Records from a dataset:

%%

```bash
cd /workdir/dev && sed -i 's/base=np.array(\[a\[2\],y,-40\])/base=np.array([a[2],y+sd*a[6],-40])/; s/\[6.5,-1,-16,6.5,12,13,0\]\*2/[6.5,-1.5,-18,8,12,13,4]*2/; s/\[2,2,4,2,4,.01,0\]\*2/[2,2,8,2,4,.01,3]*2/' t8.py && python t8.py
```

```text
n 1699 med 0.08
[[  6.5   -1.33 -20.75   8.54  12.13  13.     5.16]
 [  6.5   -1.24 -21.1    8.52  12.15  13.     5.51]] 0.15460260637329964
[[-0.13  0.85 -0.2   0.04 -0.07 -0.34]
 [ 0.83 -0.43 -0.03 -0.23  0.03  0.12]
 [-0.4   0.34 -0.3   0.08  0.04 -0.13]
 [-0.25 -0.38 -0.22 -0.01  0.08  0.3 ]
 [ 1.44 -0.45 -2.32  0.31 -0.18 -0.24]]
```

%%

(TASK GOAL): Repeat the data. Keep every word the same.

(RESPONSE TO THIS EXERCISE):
```bash
cd /workdir/dev && sed -i 's/base=np.array(\[a\[2\],y,-40\])/base=np.array([a[2],y+sd*a[6],-40])/; s/\[6.5,-1,-16,6.5,12,13,0\]\*2/[6.5,-1.5,-18,8,12,13,4]*2/; s/\[2,2,4,2,4,.01,0\]\*2/[2,2,8,2,4,.01,3]*2/' t8.py && python t8.py
```

```text
n 1699 med 0.08
[[  6.5   -1.33 -20.75   8.54  12.13  13.     5.16]
 [  6.5   -1.24 -21.1    8.52  12.15  13.     5.51]] 0.15460260637329964
[[-0.13  0.85 -0.2   0.04 -0.07 -0.34]
 [ 0.83 -0.43 -0.03 -0.23  0.03  0.12]
 [-0.4   0.34 -0.3   0.08  0.04 -0.13]
 [-0.25 -0.38 -0.22 -0.01  0.08  0.3 ]
 [ 1.44 -0.45 -2.32  0.31 -0.18 -0.24]]
```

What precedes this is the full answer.